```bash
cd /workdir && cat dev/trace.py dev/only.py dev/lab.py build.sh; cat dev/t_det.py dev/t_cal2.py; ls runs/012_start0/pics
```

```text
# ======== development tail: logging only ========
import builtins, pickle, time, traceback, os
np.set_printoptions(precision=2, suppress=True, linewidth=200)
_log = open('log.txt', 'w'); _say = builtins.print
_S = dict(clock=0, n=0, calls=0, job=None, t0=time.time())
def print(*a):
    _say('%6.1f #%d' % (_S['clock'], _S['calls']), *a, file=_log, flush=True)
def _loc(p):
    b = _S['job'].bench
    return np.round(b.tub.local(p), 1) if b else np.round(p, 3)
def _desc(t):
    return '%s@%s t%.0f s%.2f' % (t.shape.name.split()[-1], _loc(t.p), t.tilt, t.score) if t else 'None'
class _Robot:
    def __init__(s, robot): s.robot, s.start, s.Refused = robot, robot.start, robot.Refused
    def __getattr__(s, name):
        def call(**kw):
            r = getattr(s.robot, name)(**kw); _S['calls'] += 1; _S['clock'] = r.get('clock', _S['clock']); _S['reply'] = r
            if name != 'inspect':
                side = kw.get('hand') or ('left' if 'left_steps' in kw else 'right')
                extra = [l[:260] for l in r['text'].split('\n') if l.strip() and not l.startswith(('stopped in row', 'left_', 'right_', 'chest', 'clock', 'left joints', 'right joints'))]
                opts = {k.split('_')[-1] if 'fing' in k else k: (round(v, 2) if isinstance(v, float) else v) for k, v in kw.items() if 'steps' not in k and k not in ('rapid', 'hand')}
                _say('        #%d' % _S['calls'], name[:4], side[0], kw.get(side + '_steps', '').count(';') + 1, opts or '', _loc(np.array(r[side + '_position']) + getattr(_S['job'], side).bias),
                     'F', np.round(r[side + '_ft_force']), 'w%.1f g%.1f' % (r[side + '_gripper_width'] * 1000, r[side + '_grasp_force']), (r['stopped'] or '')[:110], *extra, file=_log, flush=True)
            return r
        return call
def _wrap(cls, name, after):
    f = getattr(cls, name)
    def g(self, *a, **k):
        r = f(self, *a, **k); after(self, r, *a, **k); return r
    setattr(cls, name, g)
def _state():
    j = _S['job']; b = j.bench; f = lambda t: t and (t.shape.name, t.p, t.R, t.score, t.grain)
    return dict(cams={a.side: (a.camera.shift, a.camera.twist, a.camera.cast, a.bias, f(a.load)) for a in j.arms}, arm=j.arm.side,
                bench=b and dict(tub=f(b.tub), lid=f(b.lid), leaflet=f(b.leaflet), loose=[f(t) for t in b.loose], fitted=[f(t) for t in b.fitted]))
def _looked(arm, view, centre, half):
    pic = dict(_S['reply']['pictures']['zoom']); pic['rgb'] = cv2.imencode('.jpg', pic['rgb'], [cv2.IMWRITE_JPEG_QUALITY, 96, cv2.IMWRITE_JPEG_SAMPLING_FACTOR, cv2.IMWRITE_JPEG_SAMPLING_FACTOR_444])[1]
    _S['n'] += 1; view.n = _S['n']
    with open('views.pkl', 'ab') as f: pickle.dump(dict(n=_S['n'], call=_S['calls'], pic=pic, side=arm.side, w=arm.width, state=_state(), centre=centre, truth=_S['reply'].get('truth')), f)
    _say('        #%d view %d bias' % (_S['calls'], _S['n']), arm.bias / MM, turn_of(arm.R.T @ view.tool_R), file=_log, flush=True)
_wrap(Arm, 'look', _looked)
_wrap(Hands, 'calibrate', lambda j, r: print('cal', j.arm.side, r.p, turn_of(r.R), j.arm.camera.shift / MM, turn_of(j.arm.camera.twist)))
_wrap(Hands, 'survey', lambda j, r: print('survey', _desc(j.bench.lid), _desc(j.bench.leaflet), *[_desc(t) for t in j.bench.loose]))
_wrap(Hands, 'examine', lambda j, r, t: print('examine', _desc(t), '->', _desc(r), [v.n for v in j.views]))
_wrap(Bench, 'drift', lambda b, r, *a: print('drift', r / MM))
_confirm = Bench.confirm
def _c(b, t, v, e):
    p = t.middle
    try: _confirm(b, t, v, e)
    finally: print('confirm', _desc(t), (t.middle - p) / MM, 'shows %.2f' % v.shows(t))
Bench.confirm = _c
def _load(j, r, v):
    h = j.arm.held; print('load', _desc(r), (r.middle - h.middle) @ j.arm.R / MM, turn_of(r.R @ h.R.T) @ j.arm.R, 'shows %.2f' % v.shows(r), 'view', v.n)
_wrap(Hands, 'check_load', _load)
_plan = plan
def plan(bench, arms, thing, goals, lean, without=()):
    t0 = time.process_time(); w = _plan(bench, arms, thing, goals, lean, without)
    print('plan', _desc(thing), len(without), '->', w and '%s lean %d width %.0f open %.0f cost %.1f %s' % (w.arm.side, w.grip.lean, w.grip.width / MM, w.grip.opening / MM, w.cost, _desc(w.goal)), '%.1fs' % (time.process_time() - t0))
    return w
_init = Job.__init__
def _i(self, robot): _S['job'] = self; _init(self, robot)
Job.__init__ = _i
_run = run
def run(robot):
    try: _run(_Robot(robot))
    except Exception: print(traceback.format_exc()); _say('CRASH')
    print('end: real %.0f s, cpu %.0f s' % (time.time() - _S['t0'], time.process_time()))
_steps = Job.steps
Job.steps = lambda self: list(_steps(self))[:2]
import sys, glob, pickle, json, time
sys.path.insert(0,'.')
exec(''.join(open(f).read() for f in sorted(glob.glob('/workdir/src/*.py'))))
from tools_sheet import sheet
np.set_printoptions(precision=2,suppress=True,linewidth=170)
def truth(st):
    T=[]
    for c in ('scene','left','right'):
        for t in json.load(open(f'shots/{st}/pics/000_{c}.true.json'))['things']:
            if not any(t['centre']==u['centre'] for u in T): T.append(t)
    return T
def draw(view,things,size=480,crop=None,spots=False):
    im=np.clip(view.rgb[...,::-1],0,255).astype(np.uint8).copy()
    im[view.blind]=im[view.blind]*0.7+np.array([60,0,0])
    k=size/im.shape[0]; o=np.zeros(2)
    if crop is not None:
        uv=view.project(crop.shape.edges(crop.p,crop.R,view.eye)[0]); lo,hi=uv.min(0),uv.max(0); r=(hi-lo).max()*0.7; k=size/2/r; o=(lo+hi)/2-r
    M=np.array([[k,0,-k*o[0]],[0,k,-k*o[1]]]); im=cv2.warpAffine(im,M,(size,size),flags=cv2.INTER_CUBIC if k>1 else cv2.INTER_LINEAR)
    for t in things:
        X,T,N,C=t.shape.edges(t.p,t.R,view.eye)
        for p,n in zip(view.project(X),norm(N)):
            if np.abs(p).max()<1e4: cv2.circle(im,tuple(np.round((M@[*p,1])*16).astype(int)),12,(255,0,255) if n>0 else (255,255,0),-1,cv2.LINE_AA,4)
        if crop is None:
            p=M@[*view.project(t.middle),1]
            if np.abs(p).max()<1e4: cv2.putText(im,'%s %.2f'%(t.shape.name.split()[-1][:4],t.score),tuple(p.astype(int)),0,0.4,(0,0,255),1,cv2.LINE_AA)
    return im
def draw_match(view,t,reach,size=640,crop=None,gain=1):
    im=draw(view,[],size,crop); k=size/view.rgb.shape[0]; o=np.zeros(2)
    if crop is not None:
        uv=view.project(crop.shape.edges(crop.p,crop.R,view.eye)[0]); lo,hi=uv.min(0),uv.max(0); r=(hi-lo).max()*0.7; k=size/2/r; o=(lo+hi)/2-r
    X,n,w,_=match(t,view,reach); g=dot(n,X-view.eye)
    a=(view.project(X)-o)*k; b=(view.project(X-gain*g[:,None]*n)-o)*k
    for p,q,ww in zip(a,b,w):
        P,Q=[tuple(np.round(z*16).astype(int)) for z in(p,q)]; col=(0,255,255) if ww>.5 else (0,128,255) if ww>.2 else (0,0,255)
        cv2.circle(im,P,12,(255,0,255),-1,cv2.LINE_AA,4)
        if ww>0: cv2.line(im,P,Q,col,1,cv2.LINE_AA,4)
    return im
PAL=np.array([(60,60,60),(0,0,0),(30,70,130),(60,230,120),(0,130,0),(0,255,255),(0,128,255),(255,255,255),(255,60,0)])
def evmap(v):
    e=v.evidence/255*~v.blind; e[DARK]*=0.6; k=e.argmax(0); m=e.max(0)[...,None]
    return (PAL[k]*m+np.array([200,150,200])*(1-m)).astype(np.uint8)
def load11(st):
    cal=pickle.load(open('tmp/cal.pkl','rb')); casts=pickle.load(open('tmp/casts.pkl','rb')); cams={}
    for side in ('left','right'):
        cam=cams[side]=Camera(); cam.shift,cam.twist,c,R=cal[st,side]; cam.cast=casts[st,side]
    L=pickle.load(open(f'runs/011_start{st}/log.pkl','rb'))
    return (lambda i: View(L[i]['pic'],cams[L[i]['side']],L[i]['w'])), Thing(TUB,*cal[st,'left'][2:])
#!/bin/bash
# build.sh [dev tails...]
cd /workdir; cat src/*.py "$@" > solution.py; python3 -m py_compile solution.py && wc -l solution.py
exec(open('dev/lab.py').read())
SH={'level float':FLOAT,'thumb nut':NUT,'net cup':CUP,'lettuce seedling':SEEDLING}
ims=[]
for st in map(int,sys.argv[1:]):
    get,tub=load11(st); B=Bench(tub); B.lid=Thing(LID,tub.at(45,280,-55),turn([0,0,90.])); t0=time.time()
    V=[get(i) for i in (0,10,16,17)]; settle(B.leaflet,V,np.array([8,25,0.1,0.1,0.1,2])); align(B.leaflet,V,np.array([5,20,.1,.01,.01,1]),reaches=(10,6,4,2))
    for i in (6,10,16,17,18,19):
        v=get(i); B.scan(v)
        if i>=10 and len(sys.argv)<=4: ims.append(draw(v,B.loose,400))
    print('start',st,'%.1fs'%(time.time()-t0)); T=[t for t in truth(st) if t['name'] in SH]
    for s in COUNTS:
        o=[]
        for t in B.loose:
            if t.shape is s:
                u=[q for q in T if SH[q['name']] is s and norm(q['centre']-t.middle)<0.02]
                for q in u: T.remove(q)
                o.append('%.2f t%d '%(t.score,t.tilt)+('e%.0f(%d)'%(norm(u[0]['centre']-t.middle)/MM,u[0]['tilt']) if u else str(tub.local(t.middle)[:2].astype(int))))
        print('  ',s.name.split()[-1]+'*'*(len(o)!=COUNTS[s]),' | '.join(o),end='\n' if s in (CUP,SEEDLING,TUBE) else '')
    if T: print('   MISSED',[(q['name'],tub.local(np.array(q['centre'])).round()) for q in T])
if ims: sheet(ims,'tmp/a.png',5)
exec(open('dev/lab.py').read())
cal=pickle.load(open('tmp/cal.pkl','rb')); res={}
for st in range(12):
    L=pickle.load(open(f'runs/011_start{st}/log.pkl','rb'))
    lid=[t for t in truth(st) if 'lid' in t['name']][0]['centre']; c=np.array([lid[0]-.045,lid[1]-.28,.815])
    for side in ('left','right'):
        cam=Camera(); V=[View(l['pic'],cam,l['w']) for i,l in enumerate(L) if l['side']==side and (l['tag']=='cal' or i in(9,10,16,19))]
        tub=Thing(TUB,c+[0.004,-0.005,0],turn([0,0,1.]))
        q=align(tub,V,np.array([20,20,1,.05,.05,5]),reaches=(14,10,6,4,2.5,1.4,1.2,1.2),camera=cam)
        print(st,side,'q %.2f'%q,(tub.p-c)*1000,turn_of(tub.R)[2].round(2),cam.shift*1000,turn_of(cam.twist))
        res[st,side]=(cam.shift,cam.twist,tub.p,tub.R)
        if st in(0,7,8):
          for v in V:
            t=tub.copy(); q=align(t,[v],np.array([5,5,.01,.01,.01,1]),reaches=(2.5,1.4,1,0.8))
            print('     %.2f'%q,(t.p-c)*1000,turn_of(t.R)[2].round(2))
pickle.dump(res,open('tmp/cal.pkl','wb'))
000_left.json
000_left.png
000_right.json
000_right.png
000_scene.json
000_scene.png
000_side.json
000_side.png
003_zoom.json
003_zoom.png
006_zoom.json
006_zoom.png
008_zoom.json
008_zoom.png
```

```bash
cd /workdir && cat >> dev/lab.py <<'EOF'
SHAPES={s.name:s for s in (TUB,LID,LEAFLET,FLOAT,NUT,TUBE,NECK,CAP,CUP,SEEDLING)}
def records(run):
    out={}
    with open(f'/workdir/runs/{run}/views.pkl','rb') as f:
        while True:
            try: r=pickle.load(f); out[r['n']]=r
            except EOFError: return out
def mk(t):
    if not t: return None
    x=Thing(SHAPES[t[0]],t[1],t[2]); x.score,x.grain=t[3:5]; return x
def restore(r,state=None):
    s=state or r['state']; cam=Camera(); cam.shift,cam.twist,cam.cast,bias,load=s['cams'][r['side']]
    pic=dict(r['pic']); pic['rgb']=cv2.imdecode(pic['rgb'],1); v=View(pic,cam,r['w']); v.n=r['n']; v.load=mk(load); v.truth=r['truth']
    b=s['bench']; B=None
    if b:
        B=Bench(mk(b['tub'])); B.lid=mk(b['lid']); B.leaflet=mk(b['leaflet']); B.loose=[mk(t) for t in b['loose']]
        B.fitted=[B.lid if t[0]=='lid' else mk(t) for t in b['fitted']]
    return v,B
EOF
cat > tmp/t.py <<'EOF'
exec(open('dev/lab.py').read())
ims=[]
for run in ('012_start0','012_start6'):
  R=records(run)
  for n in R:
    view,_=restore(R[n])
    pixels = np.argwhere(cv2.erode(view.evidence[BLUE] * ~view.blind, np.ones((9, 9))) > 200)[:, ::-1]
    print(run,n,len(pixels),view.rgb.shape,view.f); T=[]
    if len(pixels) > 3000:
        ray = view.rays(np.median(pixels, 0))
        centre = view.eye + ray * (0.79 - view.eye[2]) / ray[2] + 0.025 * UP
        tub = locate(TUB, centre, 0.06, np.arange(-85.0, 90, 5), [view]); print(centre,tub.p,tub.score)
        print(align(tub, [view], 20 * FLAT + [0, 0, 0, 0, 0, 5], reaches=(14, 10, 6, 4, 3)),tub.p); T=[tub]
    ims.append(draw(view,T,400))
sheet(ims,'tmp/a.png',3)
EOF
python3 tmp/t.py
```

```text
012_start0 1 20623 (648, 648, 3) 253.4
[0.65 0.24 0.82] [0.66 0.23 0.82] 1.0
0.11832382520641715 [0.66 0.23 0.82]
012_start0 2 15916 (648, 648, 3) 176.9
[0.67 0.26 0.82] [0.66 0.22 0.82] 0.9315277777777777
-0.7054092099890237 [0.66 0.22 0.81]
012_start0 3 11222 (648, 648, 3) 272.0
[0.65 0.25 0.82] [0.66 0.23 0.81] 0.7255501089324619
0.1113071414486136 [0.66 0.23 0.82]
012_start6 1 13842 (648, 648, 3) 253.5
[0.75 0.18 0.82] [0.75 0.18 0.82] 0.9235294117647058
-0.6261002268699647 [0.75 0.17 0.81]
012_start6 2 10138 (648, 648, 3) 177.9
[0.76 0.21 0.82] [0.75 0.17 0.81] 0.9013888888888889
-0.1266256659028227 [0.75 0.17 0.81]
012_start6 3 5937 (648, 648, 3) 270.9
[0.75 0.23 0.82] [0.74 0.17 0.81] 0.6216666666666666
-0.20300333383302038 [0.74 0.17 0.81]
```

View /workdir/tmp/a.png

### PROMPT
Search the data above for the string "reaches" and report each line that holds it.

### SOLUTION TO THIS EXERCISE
    V=[get(i) for i in (0,10,16,17)]; settle(B.leaflet,V,np.array([8,25,0.1,0.1,0.1,2])); align(B.leaflet,V,np.array([5,20,.1,.01,.01,1]),reaches=(10,6,4,2))
        q=align(tub,V,np.array([20,20,1,.05,.05,5]),reaches=(14,10,6,4,2.5,1.4,1.2,1.2),camera=cam)
            t=tub.copy(); q=align(t,[v],np.array([5,5,.01,.01,.01,1]),reaches=(2.5,1.4,1,0.8))
        print(align(tub, [view], 20 * FLAT + [0, 0, 0, 0, 0, 5], reaches=(14, 10, 6, 4, 3)),tub.p); T=[tub]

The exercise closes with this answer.